Das letzte Auge sollte aber auf jeden Fall nach außen zeigen, so dass die Rose in die Breite und nicht nach innen wächst. Die Schnittstelle sollte etwa fünf Millimeter über dem Auge liegen und leicht schräg sein, so dass das Wasser schneller abfließen kann. Achten Sie darauf, dass Ihre Gartenschere sehr scharf ist – so werden die Triebe nicht gequetscht. Außerdem sollten Sie natürlich die Rosentriebe bei Pilzbefall immer sofort zurückschneiden.

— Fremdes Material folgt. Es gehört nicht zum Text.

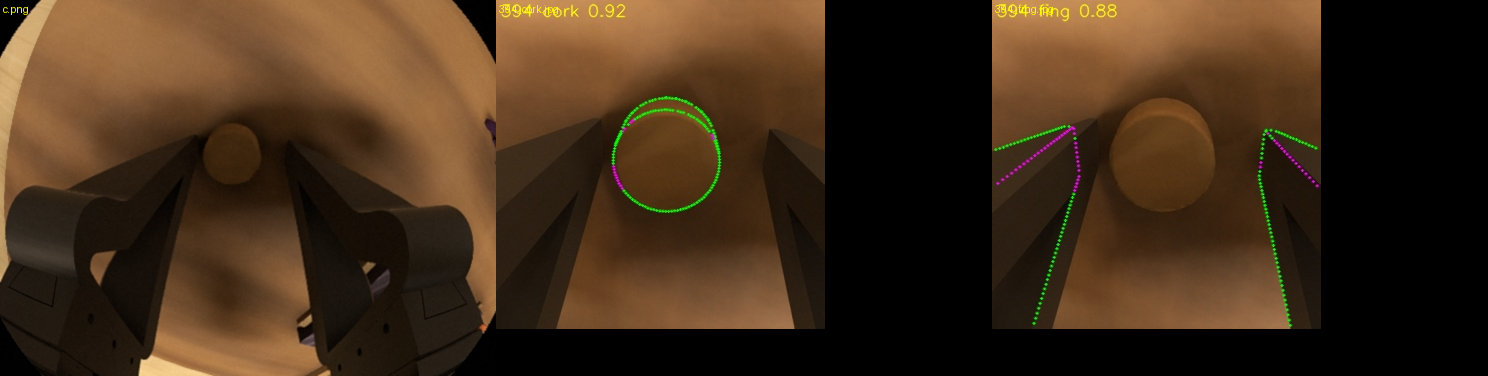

Auch im Winter sollten Sie Ihre Rosen pflegen: Schützen Sie sie vor Frost und holen Sie sie nach drinnen. Vergessen Sie nicht, sie weiterhin zu gießen. Müssen die Blumen draußen überwintern, sind die Wurzeln zu schützen, indem Sie eine etwa zehn Zentimeter dicke Noppenfolie um den Kübel wickeln. Die freiliegenden Triebe schützen Sie mit einer Reisig- oder Sackleinenabdeckung vor Schäden durch Wind.

Rosensorten für den Kübel

Nun müssen Sie sich nur noch entscheiden, welche Rosensorte Sie nehmen wollen. Viele Sorten eignen sich für den Kübel. Wir stellen Ihnen einige der schönsten Arten vor. Die winterharte und wetterfeste "Rosarium Uetersen" hat prächtige Blüten, die etwa zehn Zentmeter im Diameter erreichen und aus über 100 Blütenblätter bestehen. Die kleine, aber feine "Ambridge Rose" duftet nach Myrrhe. Die zierliche "Margaret Merrill" ist überraschend robust und regenbeständig. Und die prächtigen Blüten von "Leonardo da Vinci" sind fast genauso prall gefüllt wie bei Englischen Rosen, haben aber den Vorzug, dass sie durchgehend blühen.